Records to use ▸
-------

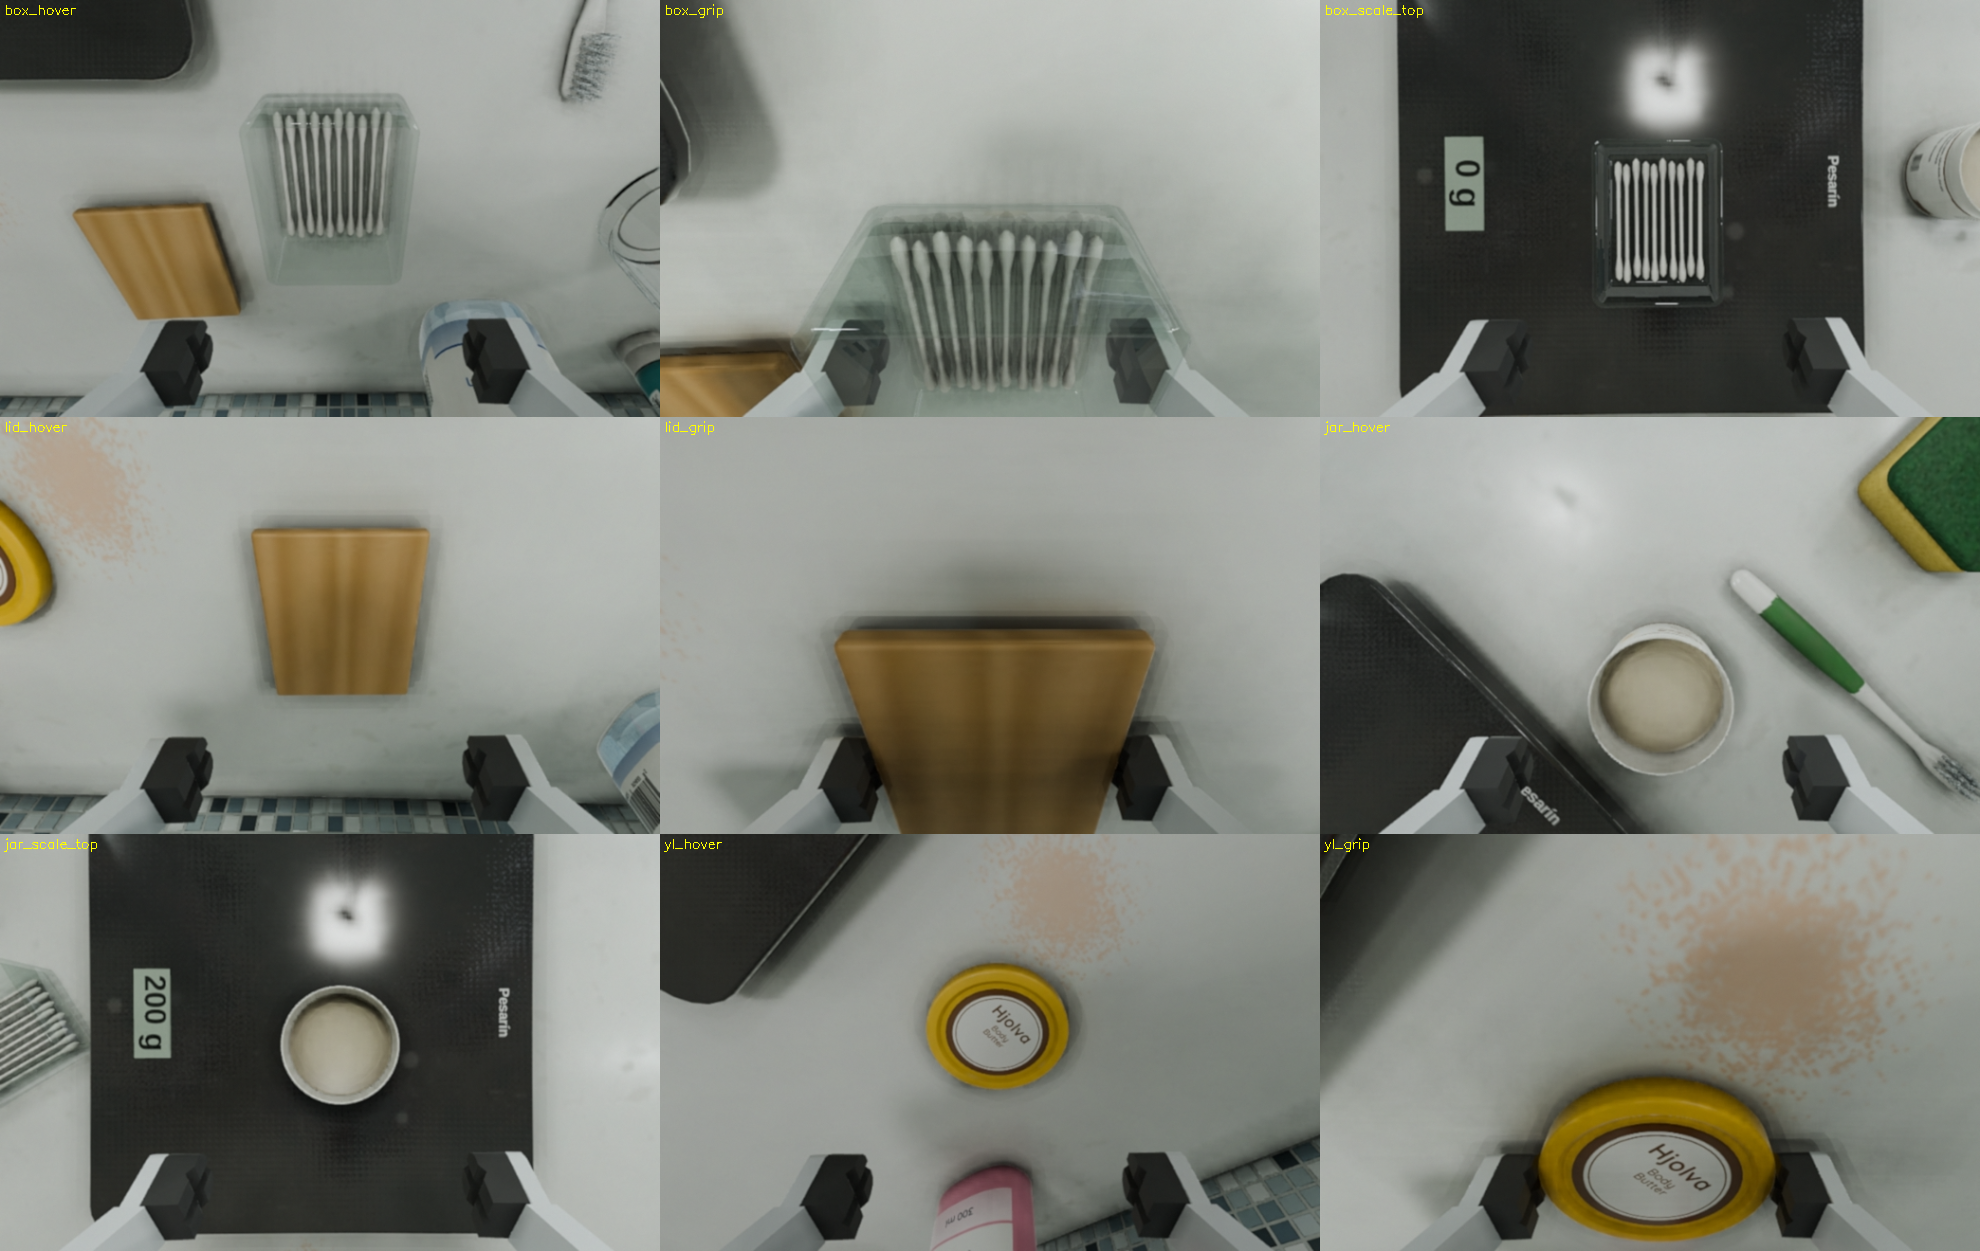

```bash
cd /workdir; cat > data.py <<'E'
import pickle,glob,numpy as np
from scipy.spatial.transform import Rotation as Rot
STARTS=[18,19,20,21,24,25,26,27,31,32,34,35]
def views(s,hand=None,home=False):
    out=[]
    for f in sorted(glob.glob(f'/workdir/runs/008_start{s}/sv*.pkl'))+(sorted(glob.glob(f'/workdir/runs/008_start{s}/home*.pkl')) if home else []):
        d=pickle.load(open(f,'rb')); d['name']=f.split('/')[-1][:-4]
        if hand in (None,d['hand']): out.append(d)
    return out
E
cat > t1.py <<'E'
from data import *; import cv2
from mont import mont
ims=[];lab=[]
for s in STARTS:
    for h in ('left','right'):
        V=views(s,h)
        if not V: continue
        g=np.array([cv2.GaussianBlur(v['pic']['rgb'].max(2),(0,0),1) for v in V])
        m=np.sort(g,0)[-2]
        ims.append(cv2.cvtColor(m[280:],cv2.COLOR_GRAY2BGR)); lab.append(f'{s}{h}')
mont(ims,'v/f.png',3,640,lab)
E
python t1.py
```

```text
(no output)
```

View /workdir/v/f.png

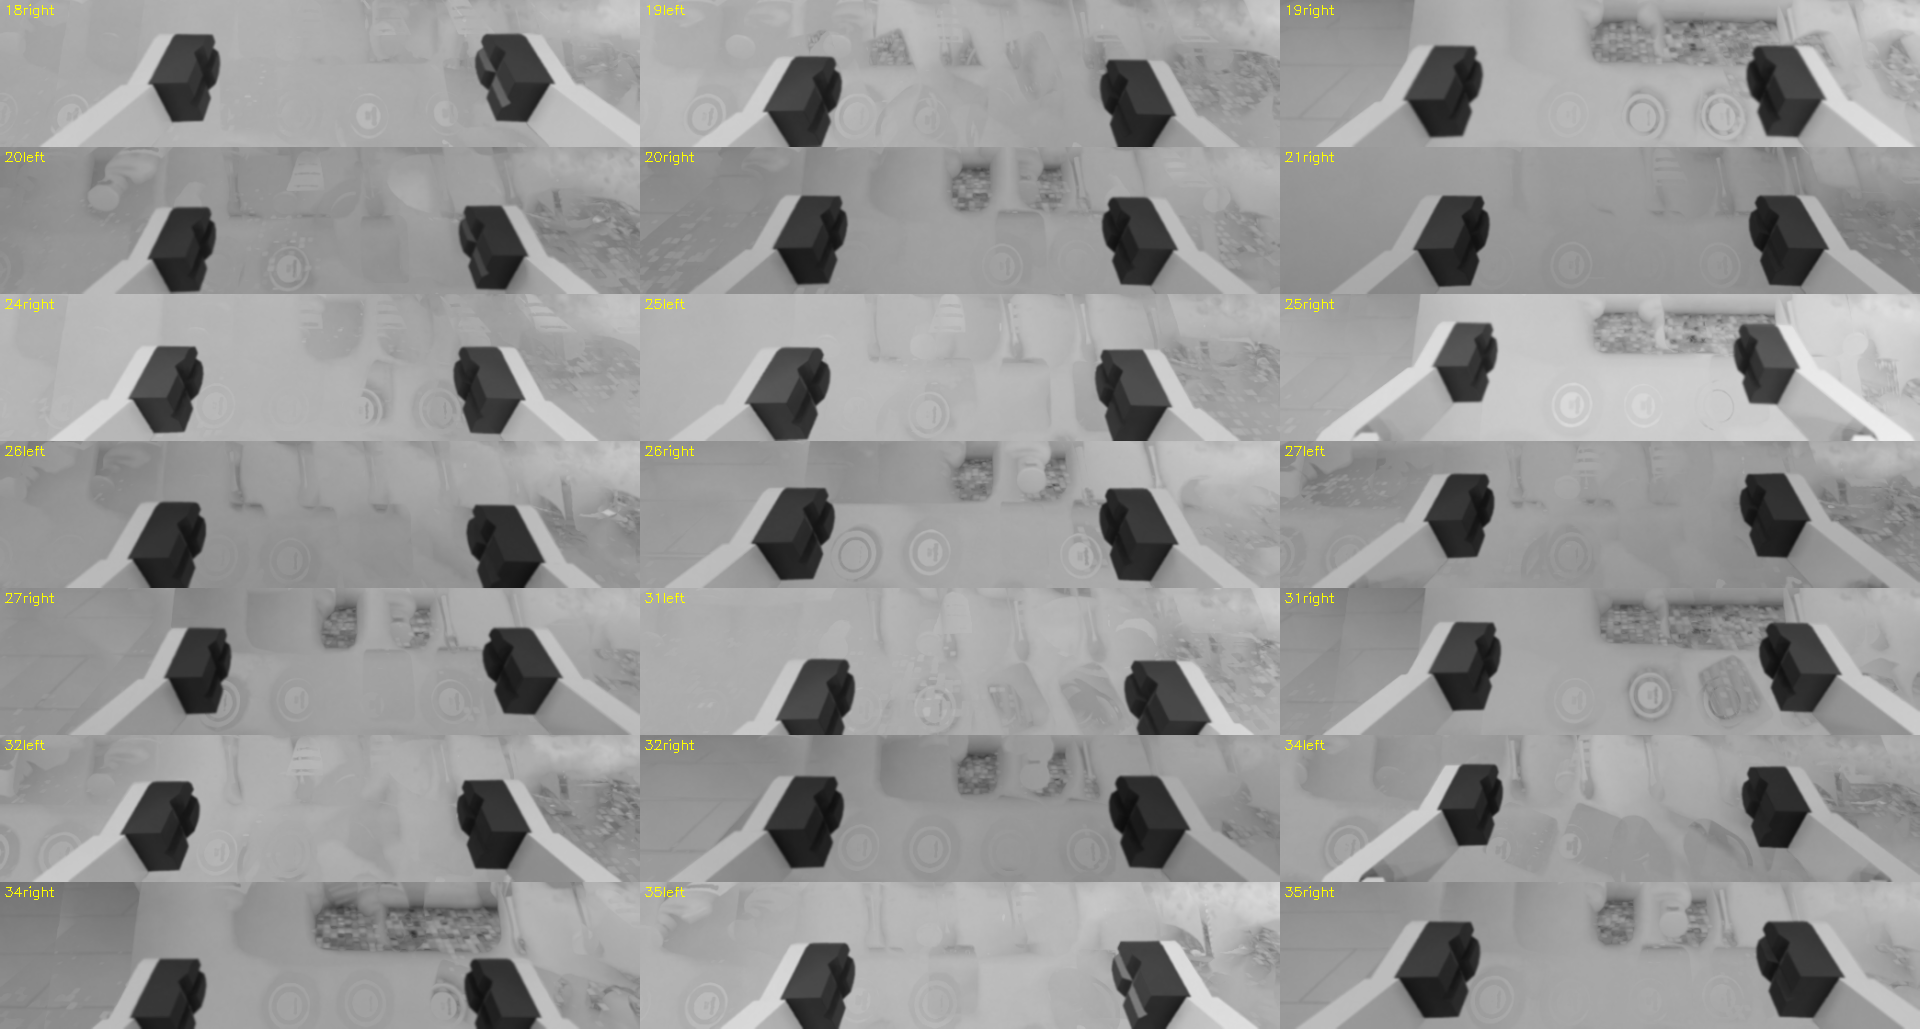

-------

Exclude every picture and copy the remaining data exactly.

```bash
cd /workdir; cat > data.py <<'E'
import pickle,glob,numpy as np
from scipy.spatial.transform import Rotation as Rot
STARTS=[18,19,20,21,24,25,26,27,31,32,34,35]
def views(s,hand=None,home=False):
    out=[]
    for f in sorted(glob.glob(f'/workdir/runs/008_start{s}/sv*.pkl'))+(sorted(glob.glob(f'/workdir/runs/008_start{s}/home*.pkl')) if home else []):
        d=pickle.load(open(f,'rb')); d['name']=f.split('/')[-1][:-4]
        if hand in (None,d['hand']): out.append(d)
    return out
E
cat > t1.py <<'E'
from data import *; import cv2
from mont import mont
ims=[];lab=[]
for s in STARTS:
    for h in ('left','right'):
        V=views(s,h)
        if not V: continue
        g=np.array([cv2.GaussianBlur(v['pic']['rgb'].max(2),(0,0),1) for v in V])
        m=np.sort(g,0)[-2]
        ims.append(cv2.cvtColor(m[280:],cv2.COLOR_GRAY2BGR)); lab.append(f'{s}{h}')
mont(ims,'v/f.png',3,640,lab)
E
python t1.py
```

```text
(no output)
```

View /workdir/v/f.png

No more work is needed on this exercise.